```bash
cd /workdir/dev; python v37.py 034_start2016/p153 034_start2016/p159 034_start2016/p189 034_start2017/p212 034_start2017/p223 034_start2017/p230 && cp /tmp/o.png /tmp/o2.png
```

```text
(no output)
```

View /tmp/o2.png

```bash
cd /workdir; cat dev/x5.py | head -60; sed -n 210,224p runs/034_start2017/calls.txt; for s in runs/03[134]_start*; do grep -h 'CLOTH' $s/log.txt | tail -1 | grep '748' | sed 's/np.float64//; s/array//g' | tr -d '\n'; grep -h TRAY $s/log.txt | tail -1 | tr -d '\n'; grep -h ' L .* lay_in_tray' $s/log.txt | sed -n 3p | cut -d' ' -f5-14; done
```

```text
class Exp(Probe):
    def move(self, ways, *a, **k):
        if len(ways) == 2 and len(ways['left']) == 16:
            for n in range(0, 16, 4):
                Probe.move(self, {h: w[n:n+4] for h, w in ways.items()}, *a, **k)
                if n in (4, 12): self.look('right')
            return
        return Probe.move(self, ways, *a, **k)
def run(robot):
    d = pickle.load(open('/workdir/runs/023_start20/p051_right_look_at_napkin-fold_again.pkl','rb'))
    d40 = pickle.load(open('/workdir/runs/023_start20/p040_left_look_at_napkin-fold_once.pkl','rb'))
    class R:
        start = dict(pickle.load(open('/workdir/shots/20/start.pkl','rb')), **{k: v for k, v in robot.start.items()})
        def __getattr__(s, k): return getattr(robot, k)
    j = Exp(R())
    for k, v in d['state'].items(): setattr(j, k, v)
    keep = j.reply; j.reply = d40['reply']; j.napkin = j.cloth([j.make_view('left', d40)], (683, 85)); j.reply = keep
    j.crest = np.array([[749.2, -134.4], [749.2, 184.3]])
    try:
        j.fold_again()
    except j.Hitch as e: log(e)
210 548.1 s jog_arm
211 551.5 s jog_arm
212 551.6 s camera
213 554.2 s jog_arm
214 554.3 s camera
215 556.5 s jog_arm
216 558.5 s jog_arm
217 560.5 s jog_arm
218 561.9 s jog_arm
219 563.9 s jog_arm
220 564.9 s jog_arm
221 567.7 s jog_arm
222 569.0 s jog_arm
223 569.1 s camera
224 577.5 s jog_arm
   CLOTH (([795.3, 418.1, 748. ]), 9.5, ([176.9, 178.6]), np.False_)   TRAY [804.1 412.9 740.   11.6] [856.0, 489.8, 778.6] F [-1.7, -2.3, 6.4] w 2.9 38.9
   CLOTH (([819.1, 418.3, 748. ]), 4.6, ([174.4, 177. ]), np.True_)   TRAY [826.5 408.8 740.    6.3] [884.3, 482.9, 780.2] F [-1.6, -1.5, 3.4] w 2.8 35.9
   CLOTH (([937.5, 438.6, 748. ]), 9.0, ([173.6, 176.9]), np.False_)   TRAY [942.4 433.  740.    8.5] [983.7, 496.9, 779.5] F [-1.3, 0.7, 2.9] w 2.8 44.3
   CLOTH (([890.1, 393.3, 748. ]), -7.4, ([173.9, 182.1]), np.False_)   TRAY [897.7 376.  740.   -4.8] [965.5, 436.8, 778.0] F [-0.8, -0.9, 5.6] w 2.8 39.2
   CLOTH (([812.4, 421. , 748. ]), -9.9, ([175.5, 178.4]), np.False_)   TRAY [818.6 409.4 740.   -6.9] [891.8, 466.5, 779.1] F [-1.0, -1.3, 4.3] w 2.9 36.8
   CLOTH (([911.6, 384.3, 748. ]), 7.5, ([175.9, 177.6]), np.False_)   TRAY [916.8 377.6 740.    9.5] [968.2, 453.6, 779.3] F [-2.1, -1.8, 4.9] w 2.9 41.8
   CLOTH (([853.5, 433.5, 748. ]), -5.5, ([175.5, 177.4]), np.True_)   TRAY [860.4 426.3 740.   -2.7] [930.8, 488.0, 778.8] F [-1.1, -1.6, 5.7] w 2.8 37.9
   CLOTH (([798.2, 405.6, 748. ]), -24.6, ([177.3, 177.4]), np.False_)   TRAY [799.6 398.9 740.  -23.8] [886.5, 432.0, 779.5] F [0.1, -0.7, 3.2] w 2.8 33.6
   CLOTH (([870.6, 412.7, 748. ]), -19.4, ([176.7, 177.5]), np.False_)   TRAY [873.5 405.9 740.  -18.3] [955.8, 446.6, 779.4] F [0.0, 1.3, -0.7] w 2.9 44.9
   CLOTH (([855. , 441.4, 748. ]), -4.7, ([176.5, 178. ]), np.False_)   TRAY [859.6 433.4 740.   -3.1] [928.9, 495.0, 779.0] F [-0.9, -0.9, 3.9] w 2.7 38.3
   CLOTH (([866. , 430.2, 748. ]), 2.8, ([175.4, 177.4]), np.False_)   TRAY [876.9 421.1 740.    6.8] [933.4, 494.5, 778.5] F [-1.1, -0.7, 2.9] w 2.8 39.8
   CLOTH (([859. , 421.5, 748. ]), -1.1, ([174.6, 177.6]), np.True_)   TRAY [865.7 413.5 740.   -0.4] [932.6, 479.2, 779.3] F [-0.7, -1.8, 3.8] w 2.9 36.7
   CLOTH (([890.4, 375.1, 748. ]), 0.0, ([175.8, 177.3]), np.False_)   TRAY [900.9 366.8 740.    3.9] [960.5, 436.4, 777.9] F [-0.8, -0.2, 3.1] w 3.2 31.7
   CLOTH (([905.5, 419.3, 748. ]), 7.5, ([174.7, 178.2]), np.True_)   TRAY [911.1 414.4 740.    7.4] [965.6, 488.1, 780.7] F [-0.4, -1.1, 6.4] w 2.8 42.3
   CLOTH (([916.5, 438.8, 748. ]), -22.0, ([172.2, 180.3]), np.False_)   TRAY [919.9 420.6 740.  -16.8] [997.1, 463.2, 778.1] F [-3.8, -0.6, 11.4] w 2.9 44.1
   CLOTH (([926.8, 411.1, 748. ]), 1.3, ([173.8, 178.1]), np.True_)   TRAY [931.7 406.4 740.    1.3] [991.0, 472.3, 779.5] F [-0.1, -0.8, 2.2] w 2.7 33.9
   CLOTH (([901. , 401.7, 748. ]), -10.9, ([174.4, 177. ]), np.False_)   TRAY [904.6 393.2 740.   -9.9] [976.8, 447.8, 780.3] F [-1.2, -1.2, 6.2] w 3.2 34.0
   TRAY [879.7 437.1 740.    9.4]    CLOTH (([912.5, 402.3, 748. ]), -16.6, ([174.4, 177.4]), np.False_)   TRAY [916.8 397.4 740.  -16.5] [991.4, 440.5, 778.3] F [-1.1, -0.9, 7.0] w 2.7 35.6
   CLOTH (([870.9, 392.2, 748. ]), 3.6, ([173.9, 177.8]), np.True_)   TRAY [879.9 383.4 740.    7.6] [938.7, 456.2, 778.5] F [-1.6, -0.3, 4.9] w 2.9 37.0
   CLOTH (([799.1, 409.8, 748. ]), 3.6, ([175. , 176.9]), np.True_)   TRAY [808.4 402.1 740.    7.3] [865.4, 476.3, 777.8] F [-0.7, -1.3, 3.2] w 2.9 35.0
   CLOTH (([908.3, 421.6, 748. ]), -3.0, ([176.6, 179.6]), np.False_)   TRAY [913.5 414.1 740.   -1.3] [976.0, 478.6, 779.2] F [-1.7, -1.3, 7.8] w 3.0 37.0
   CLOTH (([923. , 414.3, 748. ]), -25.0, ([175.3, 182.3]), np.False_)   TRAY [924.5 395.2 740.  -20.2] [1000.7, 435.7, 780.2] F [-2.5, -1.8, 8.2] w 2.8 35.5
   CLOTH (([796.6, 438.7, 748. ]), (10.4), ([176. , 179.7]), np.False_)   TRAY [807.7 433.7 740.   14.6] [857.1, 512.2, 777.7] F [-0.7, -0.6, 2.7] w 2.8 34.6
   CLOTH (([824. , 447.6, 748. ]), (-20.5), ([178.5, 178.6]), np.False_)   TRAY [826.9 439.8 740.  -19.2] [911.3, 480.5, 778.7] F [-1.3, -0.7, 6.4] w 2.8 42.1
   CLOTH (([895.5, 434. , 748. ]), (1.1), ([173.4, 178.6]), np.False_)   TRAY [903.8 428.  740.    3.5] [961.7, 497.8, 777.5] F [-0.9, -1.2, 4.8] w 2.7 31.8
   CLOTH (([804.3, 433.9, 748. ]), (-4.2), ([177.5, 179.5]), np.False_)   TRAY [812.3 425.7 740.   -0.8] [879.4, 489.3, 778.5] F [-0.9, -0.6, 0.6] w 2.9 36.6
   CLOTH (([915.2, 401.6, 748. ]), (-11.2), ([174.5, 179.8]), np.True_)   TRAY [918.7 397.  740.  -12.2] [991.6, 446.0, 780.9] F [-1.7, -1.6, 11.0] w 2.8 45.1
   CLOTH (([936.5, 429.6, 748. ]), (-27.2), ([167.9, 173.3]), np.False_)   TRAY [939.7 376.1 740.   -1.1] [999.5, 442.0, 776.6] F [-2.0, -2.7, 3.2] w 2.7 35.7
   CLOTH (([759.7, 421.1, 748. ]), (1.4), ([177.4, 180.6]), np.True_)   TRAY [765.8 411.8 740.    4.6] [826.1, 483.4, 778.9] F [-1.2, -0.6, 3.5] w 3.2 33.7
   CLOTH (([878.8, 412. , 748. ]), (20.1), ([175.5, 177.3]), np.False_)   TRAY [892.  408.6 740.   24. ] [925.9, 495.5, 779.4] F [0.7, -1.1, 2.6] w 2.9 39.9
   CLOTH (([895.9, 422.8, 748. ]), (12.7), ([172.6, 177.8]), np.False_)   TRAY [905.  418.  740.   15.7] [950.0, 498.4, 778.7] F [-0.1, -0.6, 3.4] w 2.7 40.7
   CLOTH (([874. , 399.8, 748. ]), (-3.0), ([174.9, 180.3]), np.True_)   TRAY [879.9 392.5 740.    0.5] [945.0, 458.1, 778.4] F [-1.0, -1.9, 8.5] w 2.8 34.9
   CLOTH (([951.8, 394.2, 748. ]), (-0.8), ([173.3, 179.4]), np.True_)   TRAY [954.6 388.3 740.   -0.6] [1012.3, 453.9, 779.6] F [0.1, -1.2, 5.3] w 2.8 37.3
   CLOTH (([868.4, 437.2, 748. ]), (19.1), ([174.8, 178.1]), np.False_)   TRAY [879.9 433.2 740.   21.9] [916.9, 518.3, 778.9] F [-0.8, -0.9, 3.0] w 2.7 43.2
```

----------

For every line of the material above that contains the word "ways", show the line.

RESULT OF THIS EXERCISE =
    def move(self, ways, *a, **k):
        if len(ways) == 2 and len(ways['left']) == 16:
                Probe.move(self, {h: w[n:n+4] for h, w in ways.items()}, *a, **k)
        return Probe.move(self, ways, *a, **k)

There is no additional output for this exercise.